Bitcoin relies on public-key cryptography, in which users have a public key that is available for everyone to see and a private key known only to their computers. In a Bitcoin transaction, users receiving Bitcoins send their public keys to users transferring the Bitcoins. Users transferring the coins sign with their private keys, and the transaction is then transmitted over the Bitcoin network. So that no Bitcoin can be spent more than once at the same time, the time and amount of each transaction is recorded in a ledger file that exists at each node of the network. The identities of the users remain relatively anonymous, but everyone can see that certain Bitcoins were transferred. Transactions are put together in groups called blocks. The blocks are organized in a chronological sequence called the blockchain. Blocks are added to the chain using a mathematical process that makes it extremely difficult for an individual user to hijack the blockchain. The blockchain technology that underpins Bitcoin has attracted considerable attention, even from skeptics of Bitcoin, as a basis for allowing trustworthy record-keeping and commerce without a central authority.

New Bitcoins are created by users running the Bitcoin client on their computers. The client “mines” Bitcoins by running a program that solves a difficult mathematical problem in a file called a “block” received by all users on the Bitcoin network. The difficulty of the problem is adjusted so that, no matter how many people are mining Bitcoins, the problem is solved, on average, six times an hour. When a user solves the problem in a block, that user receives a certain number of Bitcoins. The elaborate procedure for mining Bitcoins ensures that their supply is restricted and grows at a steadily decreasing rate.

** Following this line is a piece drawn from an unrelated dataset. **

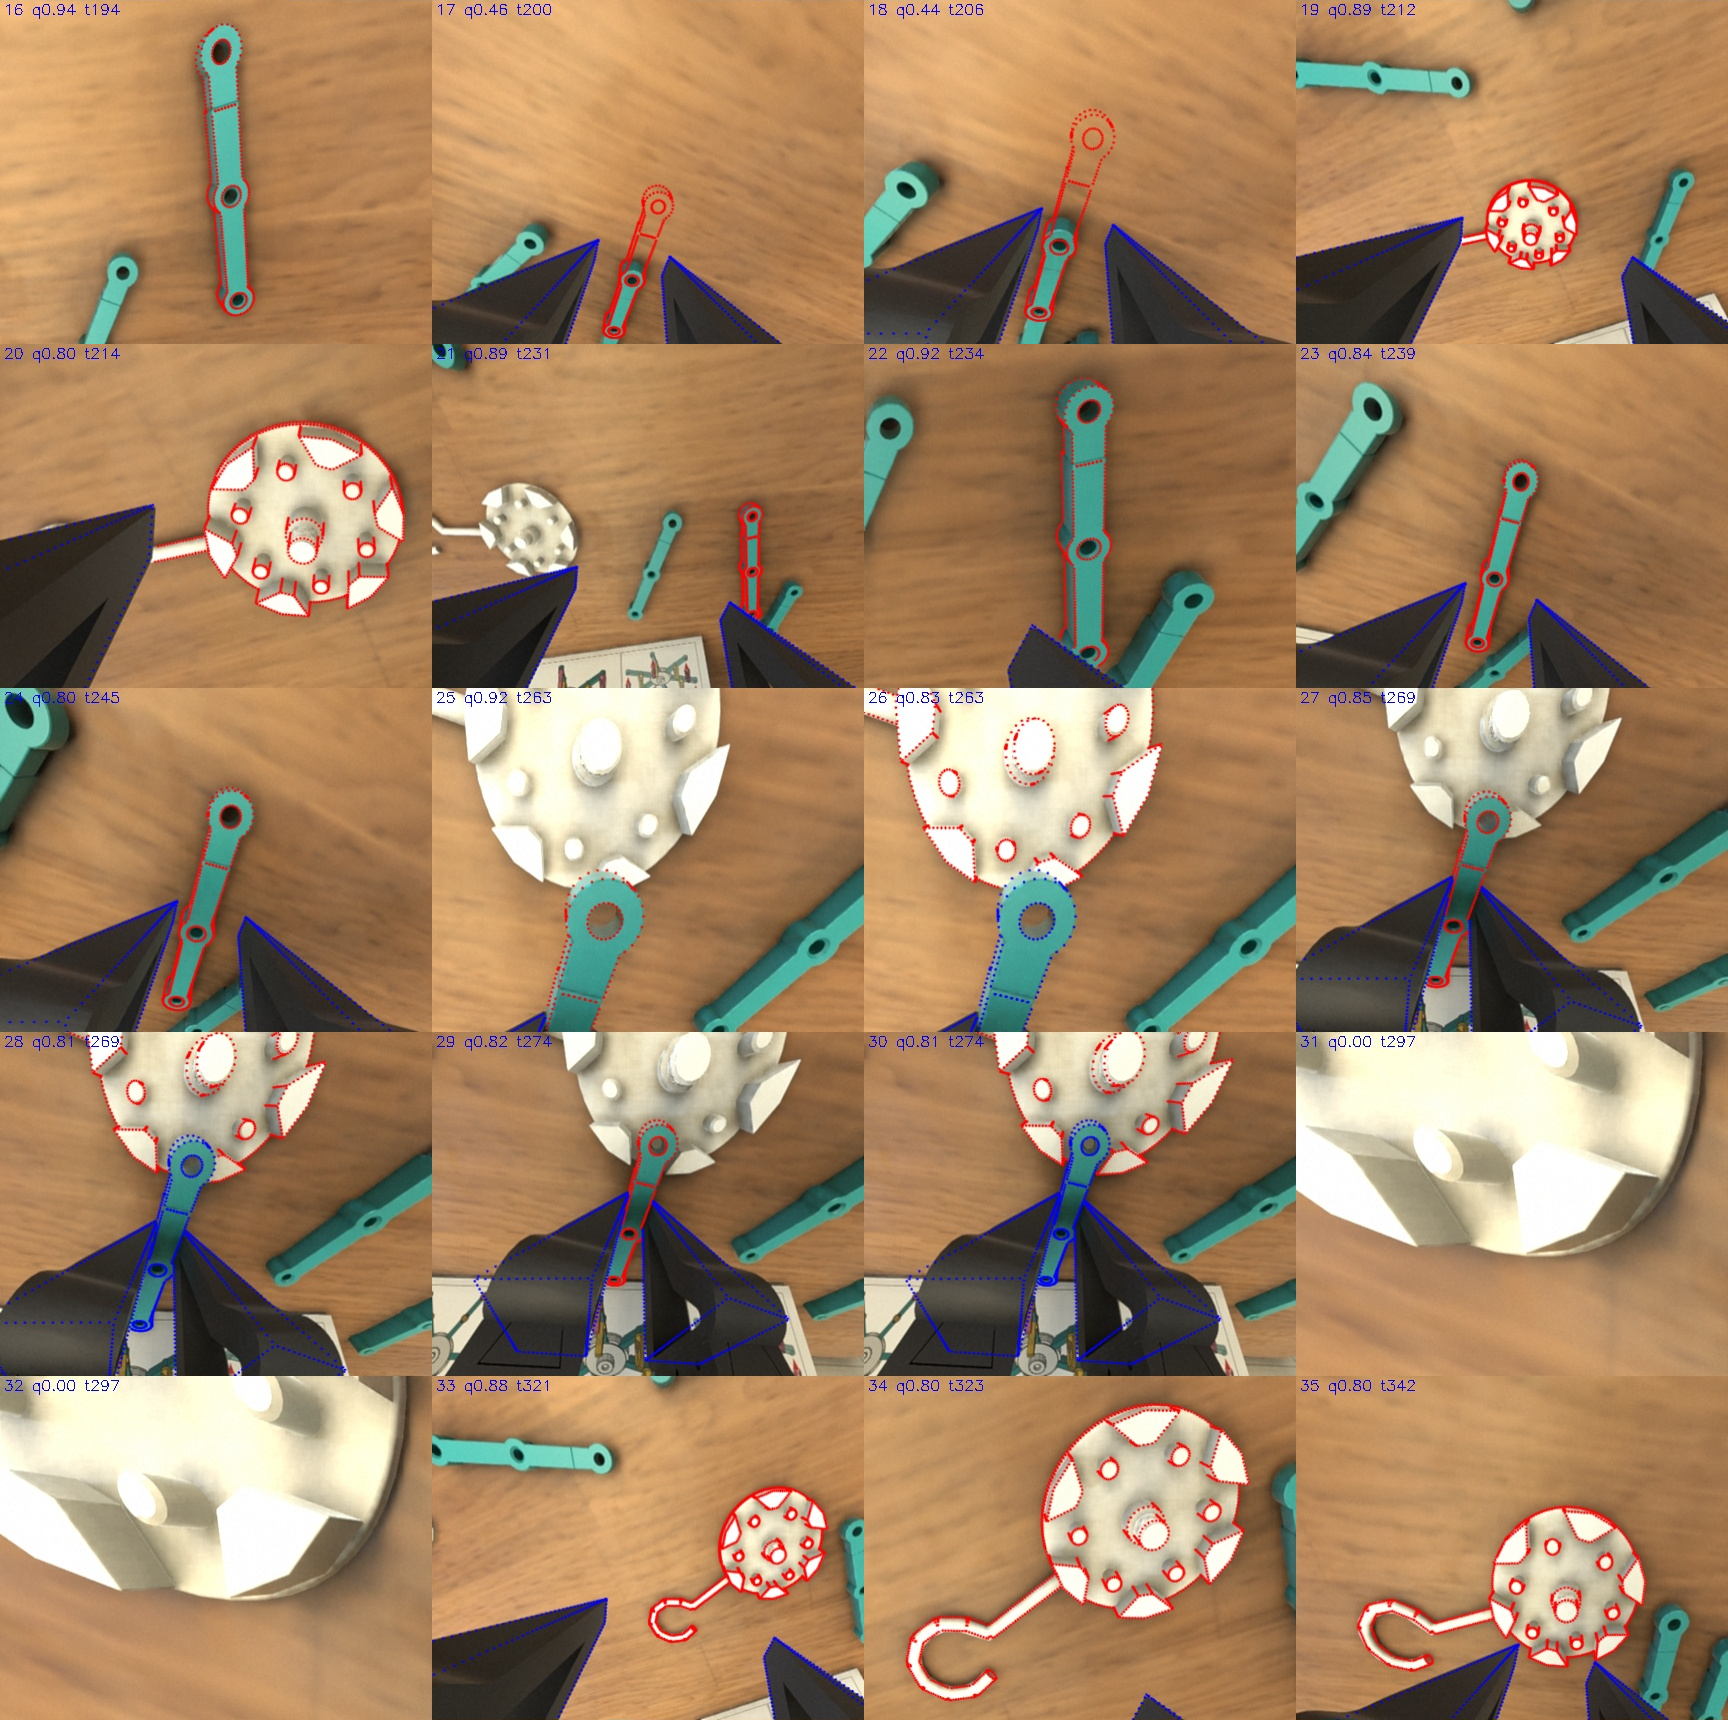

About every four years, the number of Bitcoins in a block, which began at 50, is halved, and the number of maximum allowable Bitcoins is slightly less than 21 million. As of 2021 there were more than 18.6 million Bitcoins, and it is estimated that the maximum number will be reached around 2140.

Because the algorithm that produces Bitcoins makes them at a near-constant rate, early miners of Bitcoins obtained them more often than later miners because the network was small. The premium that early users received and Nakamoto’s silence after 2011 led to criticism of Bitcoin as a Ponzi scheme, with Nakamoto benefiting as one of the first users. (An analysis of the first 36,289 mined blocks showed that one miner, believed to be Nakamoto, had accumulated over 1 million Bitcoins. However, as of 2021, those Bitcoins, then valued at $50 billion, remained unspent.) Defenders of Bitcoin claim that early users should receive some return for investing in an unproven technology.

The value of Bitcoins relative to physical currencies fluctuated wildly in the years following its introduction. In August 2010 one Bitcoin was worth $0.05 (U.S.). Beginning in May 2011, the Bitcoin increased sharply in value, reaching a peak of about $30 that June, but by the end of the year the value of a Bitcoin had collapsed to less than $3. However, Bitcoin began to attract the attention of mainstream investors, and its value climbed to a high of over $1,100 in December 2013. Some companies even began building computers optimized for Bitcoin mining.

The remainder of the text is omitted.